Éminente artiste de l’expressionnisme allemand, Gabriele Münter (Berlin, 1877- Murnau,1962) fait l’objet d’une grande et belle rétrospective au musée d’art moderne de Paris. La découverte de l’œuvre extrêmement personnelle et diverse de cette artiste peu connue en France, cofondatrice des cercles munichois d’avant-garde, notamment du Cavalier Bleu (Blaue Reiter) en 1911, aux côtés de Franz Marc et de Vassily Kandinsky.
Dans ce monde artistique dominé par les hommes, et tandis que Kandinsky qui fut son professeur à l’école moderne de La Phalanx (La Phalange) et son compagnon durant une dizaine d’années adopte le langage de l’abstraction, l’indépendante Gabriele Münter va trouver la manière de peindre qui lui convient. En s’imprégnant de son environnement artistique, mais en trouvant son propre chemin. En avance sur son époque, elle a déjà expérimenté la photographie comme premier champ d’exploration artistique lors d’un séjour dans sa famille américaine au Texas, entre 1898 et 1900, captant et dessinant les paysages visités, laissant émerger les futurs thèmes de prédilection de sa peinture : le paysage, l’enfance, les portraits et le travail. Grande voyageuse, elle poursuit cette quête de dépaysement et de motifs en Tunisie, aux Pays-Bas, en Italie, en Suisse, à Berlin et à Paris ; un séjour parisien qui bouscule sa manière de peindre.
Le style naturaliste de ses débuts, qui a cédé la place à une touche impressionniste, prend un tournant radical à partir de 1908. Son trait se fait plus acerbe, sa touche se libère, ses couleurs explosent de vivacité sous l’influence des fauves Matisse, Delaunay et Derain.
De manière surprenante, en ce début du XXe siècle, ce n’est pas la ville qui se modernise que les membres du Blaue Reiter peignent, mais la nature et les figures dans des compositions d’une grande liberté formelle et chromatique, donnant un sens spirituel aux couleurs, sans volonté d’effet décoratif et sans lien avec la réalité, notamment des couleurs. « On peut croire saisir ainsi le spirituel et, en quelque sorte, représenter l’aura d’une personne, et créer une métaphore, un symbole. Mais l’apparence physique, et notamment le visage, est déjà un symbole », souligne l’artiste. Un état d’esprit que l’on distingue dans son portrait du peintre Jawlensky à la barbe verte (À l’écoute, 1909) ou dans celui de Marianne von Werefkin (affiche) dont les couleurs du visage reflètent le jaune du mur et le mauve de l’écharpe. Rien de réaliste non plus dans ses maisons aux murs peints en bleu, vert ou fuchsia de la Rue de village en hiver (1911), mais de l’enthousiasme pour un motif et comme une luminosité intérieure.

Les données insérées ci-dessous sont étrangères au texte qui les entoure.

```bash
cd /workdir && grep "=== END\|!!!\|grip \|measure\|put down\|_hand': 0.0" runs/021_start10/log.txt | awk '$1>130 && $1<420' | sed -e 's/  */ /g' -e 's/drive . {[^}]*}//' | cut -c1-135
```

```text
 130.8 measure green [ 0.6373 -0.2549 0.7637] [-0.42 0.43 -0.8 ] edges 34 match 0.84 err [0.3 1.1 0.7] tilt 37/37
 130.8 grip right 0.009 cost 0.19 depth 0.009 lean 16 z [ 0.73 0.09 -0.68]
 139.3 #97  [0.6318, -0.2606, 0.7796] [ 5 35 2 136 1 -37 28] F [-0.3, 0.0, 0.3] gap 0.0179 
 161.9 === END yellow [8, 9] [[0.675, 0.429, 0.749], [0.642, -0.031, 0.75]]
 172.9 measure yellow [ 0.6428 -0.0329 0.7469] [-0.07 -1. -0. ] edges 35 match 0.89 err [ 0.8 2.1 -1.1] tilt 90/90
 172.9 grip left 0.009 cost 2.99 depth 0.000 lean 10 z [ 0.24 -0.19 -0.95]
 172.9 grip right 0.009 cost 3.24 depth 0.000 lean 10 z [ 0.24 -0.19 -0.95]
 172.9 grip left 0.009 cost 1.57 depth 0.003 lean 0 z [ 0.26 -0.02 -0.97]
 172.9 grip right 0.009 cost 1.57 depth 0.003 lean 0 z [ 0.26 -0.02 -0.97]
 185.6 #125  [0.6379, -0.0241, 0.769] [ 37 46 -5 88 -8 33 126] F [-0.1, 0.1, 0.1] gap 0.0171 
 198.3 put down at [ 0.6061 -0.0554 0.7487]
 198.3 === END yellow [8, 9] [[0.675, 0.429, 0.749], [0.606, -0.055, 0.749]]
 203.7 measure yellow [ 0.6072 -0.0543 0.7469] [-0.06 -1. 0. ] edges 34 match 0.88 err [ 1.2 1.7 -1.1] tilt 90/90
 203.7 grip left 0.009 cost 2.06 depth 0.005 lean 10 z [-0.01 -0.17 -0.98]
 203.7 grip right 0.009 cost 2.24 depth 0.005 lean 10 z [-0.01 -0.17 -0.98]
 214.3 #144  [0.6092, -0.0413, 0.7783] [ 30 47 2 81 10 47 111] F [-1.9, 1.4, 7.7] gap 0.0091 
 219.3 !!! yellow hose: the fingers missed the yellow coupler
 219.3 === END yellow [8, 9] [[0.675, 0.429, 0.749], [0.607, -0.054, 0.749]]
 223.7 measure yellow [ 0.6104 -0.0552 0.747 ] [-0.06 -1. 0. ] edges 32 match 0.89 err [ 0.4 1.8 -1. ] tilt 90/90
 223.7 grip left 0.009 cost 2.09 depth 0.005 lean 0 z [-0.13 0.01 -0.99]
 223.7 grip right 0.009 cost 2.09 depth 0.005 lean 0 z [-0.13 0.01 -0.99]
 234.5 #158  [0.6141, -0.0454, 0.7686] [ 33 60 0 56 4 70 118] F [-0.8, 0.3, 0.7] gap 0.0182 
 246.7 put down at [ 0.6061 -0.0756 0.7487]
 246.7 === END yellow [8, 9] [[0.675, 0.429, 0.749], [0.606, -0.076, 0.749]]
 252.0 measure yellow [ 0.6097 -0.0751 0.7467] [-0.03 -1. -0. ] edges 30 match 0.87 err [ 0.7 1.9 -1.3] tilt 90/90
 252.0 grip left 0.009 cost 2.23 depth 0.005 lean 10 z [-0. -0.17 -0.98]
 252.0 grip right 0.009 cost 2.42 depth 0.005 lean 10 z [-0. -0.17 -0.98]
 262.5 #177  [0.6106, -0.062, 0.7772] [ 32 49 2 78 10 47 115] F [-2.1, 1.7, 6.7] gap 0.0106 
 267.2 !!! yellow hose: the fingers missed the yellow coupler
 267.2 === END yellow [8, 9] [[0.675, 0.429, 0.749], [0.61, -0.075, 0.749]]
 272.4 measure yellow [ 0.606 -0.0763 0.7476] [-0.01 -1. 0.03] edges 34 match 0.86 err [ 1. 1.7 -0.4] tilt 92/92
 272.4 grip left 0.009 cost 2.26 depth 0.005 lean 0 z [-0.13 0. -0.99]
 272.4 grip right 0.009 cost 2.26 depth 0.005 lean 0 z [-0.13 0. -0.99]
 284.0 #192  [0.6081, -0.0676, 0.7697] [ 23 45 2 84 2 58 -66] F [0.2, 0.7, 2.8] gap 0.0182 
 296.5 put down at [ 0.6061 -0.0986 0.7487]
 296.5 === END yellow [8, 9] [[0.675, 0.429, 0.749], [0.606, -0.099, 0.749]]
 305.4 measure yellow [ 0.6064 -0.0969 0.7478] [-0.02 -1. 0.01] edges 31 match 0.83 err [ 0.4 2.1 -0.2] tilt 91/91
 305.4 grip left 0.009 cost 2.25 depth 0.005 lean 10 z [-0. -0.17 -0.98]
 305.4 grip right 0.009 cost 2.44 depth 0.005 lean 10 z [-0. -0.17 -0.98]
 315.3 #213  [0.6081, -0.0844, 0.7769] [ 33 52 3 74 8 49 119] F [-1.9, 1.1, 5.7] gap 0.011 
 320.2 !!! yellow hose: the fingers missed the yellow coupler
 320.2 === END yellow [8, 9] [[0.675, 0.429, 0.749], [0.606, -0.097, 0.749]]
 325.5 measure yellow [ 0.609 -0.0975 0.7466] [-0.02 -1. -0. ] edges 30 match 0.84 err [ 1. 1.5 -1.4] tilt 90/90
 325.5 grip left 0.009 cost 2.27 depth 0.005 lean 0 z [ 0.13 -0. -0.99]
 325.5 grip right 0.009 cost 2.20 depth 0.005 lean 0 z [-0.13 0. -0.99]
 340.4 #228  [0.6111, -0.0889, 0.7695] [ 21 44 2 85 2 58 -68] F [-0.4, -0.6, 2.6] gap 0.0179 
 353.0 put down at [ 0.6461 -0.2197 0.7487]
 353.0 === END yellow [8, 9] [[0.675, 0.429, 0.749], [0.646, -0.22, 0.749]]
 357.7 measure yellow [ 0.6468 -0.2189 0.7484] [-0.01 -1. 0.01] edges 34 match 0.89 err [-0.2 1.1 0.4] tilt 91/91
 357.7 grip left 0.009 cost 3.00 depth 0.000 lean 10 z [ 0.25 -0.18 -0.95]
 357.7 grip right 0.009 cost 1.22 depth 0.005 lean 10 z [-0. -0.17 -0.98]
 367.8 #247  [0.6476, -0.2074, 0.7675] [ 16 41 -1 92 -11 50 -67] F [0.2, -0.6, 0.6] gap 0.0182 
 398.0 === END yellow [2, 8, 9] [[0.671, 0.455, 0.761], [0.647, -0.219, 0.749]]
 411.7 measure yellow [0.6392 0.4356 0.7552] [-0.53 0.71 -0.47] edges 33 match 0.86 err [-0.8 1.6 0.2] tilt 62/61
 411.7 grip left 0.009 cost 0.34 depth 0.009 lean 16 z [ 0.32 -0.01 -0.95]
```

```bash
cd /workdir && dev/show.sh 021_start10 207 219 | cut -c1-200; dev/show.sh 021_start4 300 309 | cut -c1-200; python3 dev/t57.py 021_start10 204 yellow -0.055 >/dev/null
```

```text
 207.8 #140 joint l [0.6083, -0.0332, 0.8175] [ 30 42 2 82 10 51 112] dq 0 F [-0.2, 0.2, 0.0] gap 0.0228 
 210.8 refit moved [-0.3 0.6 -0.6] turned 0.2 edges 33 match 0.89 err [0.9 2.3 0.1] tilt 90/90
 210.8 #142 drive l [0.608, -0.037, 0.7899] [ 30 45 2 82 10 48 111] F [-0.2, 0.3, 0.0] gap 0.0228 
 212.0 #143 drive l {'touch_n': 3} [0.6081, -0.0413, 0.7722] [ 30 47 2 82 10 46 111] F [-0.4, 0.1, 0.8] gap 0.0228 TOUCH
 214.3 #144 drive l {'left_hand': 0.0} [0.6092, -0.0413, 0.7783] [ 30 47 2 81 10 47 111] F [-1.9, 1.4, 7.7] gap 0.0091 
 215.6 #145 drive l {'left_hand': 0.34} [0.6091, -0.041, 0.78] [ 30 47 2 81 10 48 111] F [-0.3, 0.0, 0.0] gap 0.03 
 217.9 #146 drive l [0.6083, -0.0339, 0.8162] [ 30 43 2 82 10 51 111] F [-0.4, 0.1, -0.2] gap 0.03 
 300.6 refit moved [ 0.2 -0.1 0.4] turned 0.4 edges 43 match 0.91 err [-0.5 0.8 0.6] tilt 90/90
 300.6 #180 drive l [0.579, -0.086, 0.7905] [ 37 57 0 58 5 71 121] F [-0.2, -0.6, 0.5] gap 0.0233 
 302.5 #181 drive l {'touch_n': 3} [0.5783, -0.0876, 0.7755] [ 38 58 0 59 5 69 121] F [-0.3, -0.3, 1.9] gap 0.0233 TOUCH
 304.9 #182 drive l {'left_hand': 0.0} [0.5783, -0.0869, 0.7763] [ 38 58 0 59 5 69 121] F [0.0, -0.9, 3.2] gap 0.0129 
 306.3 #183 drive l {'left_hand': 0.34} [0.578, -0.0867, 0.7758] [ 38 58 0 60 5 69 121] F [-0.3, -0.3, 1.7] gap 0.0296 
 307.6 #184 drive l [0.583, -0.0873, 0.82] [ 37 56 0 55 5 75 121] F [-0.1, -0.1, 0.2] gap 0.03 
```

Gabriele Münter s’intéresse à l’art populaire, « qui a ouvert la voie » et aux dessins d’enfants, tous deux considérés comme des expressions authentiques. Elle les collectionne et les réinterprète afin de désapprendre et de renouveler sa pratique artistique. De retour en Allemagne après un exil en Scandinavie entre 1915 et 1920, elle reprend activement le dessin, simplifiant les traits de ses portraits dans une « Nouvelle Objectivité » ancrée dans le réel et la neutralité, reflétant les bouleversements sociaux et politiques causés par la guerre dans la société allemande. Un intermède avant de renouer avec l’Expressionnisme lors de son installation définitive à Murnau en 1931. Les paysages de montagnes, les villages pittoresques et les chantiers de construction constituent les motifs d’une nouvelle radicalité picturale, qu’elle va devoir très vite mettre en sourdine. Obligée de cacher son existence artistique à partir de 1937, après la promulgation de la loi sur la « confiscation des produits de l’art dégénéré », puis poussée au repli durant la guerre, sa peinture va perdre un peu de son audace, sans jamais perdre de sa personnalité, telle cette Route menant aux montagnes (1936) avec ses aplats cernés de noir aux tons des couleurs très adoucis. Ou cet autre paysage de collines sombres ceinturant un lac d’un somptueux et glacial indigo (Le Lac bleu, 1954).
À travers une sélection de 160 œuvres, provenant majoritairement du fonds de l’artiste conservé à Munich, cette exposition (précédemment présentée au musée national Thyssen-Bornemisza à Madrid) fait découvrir toute la richesse et la spontanéité de l’œuvre libre et flamboyante de Gabriele Münter.